The new measures, introduced in January, toughen the enforcement on a long-standing regulation that limits Chinese buyers to exporting no more than $50,000 in a year. Among other things , they also tighten scrutiny over what people do with the money by requiring investors to disclose their plans. Banks are also instructed to deny transactions for overseas property purchases if illegal activity is suspected. This is partly intended to curb the record amount of cash leaving China’s borders and partly to stem the smuggling of billions of dollars overseas by corrupt officials and businessmen.
But Yun says the U.S. won’t see a huge slump in foreign purchases anytime soon, especially as China’s economy grows. Data from Juwai suggest that buyers aren’t fazed by the tighter controls: Searches for U.S. property actually grew by 42.7 percent in February. For one thing, Chinese buyers have been pretty creative in skirting past capital control rules. “[A buyer] may have 10 neighbors send money abroad and combine them in the U.S. to buy that one property, and then he or she would repay those neighbors,” says Yun, referring to a (legal) process known as smurfing—though China’s new measures aim to close that loophole, too.
Still, Juwai has already detailed three workarounds for the latest regulations. One is for home buyers to pivot to more moderately priced homes, so it’s easier to put together the money needed for a down payment. The company’s data show that so far in 2017, searches have slightly increased for homes less than $500,000. The median price that property users searched for fell 15 percent, from $382,995 last year to $325,000 so far this year. That means these mega mansions built specifically for the Chinese may no longer be a hot commodity. That could further affect the American middle class, but Yun says more data is needed.
Another loophole may be to scrap the convenience of all-cash payments and make use of mortgages. As for all those international students who need to be housed during their stay in the U.S.? They and their parents make up a large part of demand for U.S. housing, and so far, the new restrictions are unlikely to affect them. That’s also the case for those pursuing EB-5 visas and those looking to make property purchases for medical care and holiday purposes, according to Juwai .

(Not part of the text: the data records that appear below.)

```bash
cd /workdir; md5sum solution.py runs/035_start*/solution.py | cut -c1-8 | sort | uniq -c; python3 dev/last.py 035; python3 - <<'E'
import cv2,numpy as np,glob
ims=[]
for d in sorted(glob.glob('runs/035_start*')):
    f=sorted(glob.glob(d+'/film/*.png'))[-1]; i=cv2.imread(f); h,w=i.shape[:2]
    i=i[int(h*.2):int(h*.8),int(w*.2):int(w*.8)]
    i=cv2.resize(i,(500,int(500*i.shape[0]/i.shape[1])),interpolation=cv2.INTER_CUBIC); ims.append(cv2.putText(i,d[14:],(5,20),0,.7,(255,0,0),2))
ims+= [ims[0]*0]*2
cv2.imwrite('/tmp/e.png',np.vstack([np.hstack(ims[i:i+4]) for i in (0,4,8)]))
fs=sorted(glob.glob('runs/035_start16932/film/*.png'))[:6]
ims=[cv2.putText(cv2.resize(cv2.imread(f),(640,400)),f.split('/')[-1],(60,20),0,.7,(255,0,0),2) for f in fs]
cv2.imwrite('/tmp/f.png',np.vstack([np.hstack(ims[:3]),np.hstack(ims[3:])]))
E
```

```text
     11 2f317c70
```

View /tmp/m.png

In terms of location, “buyers are not giving up on L.A., Seattle, or New York,” Sue Jong, chief of operations at Juwai, tells CityLab in an email. All three cities, along with Houston and Orlando—both of which have long seen growing demand from Asian buyers—are among Juwai users’ top five searches. “In fact, the top five cities received a slightly larger share of all inquiries so far in 2017 than in 2016,” she adds.
So for the time being, it looks like Chinese will continue to pursue the American dream—or for some, take advantage of it for investment purposes. But perhaps for some families, the seven bedrooms or additional sauna will no longer be in the picture.